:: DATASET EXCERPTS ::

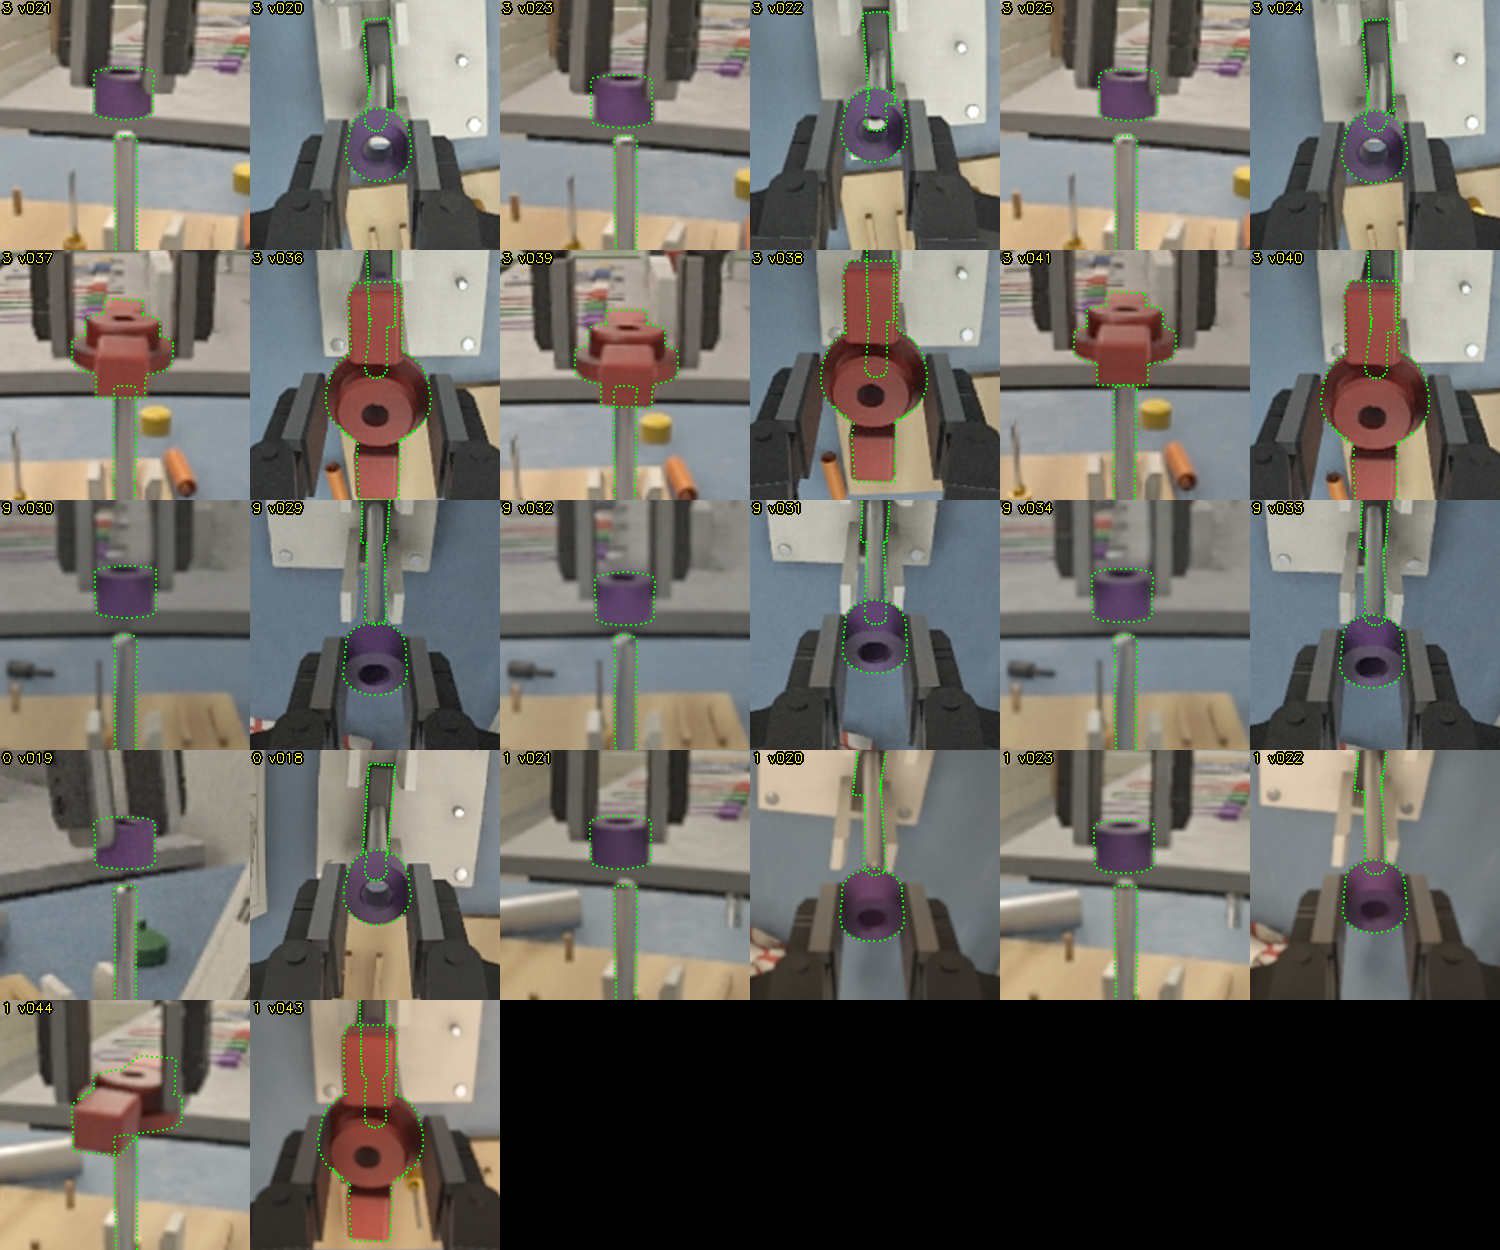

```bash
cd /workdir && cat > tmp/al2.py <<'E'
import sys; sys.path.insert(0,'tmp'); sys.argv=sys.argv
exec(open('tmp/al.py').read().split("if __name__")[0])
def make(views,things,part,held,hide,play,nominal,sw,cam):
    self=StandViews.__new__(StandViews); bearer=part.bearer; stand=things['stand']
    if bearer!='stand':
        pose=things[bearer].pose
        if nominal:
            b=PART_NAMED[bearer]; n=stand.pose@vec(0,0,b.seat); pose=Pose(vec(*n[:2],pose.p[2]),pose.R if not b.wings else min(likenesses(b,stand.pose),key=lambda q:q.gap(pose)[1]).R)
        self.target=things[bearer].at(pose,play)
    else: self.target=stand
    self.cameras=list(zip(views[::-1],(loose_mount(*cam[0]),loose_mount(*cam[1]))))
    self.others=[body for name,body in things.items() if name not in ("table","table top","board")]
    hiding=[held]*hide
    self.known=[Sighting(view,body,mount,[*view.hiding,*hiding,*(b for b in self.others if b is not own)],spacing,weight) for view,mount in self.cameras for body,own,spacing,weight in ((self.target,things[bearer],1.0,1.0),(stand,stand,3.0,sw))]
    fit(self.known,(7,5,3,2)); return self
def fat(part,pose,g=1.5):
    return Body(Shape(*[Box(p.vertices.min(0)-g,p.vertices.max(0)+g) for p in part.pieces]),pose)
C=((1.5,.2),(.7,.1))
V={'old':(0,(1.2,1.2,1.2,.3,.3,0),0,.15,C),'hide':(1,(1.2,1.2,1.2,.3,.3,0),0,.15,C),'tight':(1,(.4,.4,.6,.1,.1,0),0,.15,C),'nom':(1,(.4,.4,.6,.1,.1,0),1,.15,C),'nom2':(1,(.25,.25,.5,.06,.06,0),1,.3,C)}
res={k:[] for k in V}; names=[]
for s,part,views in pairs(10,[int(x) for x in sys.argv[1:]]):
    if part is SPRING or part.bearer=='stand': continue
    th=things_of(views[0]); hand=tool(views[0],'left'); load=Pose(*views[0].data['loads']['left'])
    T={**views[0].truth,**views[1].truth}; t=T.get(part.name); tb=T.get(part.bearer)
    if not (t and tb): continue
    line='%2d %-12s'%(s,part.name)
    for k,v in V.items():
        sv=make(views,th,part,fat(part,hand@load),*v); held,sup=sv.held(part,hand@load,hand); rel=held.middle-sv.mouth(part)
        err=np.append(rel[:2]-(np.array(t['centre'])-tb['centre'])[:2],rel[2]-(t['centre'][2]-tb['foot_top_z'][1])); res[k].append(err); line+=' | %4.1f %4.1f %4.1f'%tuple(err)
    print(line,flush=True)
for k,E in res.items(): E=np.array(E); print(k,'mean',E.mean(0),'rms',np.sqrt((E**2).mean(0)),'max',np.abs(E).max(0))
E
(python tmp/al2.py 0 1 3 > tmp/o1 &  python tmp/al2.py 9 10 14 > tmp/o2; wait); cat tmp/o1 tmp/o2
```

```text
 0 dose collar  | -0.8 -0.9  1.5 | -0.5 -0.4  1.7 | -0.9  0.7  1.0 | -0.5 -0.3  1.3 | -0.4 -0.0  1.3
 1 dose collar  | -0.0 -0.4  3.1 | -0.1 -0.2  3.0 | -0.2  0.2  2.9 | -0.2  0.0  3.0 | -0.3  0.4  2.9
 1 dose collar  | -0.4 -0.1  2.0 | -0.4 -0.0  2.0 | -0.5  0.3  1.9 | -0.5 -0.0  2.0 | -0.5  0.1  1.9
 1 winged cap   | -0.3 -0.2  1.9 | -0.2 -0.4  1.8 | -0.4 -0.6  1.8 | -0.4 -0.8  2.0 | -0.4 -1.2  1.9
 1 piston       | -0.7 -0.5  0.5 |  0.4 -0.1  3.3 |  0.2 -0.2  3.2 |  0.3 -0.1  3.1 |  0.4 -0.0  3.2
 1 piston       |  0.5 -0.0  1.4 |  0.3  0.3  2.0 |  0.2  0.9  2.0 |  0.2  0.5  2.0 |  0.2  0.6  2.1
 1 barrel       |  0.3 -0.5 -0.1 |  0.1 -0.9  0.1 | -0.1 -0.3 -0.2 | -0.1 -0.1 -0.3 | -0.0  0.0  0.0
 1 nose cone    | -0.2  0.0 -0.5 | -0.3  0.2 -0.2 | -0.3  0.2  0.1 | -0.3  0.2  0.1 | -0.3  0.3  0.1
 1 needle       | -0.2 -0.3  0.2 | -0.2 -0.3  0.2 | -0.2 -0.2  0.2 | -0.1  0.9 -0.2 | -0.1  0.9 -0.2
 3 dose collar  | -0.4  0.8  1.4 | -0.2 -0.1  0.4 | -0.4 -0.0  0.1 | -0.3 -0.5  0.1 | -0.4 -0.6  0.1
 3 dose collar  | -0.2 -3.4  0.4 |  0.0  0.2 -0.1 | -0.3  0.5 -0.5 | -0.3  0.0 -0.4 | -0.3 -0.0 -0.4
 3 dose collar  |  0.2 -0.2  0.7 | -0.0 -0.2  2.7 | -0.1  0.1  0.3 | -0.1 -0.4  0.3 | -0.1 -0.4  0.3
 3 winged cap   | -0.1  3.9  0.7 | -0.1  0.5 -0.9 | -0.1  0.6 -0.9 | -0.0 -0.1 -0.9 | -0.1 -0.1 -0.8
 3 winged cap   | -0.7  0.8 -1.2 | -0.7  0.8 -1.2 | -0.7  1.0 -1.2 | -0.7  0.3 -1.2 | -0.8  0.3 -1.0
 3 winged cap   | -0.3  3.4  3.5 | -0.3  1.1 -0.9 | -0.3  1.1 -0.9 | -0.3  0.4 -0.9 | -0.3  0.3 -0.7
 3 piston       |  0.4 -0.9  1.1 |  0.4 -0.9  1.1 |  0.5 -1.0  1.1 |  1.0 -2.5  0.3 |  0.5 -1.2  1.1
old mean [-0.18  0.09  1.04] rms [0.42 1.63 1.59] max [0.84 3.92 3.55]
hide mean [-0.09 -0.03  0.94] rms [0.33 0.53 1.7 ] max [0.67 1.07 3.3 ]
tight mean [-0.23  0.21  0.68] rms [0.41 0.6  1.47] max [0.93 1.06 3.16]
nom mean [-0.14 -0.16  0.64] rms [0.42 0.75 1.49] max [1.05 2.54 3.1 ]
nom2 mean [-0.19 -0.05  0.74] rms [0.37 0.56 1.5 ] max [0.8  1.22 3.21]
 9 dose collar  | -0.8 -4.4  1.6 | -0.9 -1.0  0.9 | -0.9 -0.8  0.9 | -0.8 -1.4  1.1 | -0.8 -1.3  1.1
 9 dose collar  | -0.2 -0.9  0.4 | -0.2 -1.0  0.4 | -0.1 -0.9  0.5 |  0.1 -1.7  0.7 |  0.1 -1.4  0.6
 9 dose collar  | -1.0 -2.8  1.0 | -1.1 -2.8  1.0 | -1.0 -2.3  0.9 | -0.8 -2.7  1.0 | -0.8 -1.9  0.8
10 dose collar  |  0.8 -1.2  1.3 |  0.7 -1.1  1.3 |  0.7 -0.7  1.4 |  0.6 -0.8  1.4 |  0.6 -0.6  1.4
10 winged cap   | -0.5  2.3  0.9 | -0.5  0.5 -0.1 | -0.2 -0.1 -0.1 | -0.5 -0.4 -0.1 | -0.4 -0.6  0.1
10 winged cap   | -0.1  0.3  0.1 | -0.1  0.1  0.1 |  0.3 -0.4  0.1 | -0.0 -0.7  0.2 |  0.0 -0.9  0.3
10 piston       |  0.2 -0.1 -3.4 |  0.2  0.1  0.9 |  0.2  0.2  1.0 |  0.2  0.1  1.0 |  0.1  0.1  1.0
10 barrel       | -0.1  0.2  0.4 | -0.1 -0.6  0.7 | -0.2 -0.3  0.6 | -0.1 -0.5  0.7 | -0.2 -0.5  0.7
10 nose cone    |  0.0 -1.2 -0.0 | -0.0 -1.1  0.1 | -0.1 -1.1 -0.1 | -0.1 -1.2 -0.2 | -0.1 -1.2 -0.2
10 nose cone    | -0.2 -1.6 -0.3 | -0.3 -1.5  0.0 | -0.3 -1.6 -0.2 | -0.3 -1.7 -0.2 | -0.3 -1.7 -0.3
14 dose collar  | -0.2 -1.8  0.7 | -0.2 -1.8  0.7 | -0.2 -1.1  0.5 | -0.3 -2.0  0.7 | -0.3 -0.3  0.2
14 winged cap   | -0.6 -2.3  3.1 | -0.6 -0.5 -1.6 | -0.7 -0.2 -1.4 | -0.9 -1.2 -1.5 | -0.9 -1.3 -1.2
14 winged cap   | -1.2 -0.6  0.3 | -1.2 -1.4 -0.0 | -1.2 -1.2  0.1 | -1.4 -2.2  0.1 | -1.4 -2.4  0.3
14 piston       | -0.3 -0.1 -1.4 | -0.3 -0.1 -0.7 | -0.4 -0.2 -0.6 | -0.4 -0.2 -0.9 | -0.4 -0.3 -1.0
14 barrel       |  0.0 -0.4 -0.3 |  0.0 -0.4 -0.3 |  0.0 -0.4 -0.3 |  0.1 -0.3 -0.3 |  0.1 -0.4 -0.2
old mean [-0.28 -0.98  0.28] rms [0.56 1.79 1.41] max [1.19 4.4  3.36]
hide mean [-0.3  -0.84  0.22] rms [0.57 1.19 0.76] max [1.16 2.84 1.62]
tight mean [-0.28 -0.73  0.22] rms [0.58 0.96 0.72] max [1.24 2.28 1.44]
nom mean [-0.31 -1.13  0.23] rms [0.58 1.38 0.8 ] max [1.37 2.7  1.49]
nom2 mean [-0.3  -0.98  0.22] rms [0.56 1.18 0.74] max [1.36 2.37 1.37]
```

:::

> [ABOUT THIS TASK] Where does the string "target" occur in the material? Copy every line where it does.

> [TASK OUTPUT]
        self.target=things[bearer].at(pose,play)
    else: self.target=stand
    self.known=[Sighting(view,body,mount,[*view.hiding,*hiding,*(b for b in self.others if b is not own)],spacing,weight) for view,mount in self.cameras for body,own,spacing,weight in ((self.target,things[bearer],1.0,1.0),(stand,stand,3.0,sw))]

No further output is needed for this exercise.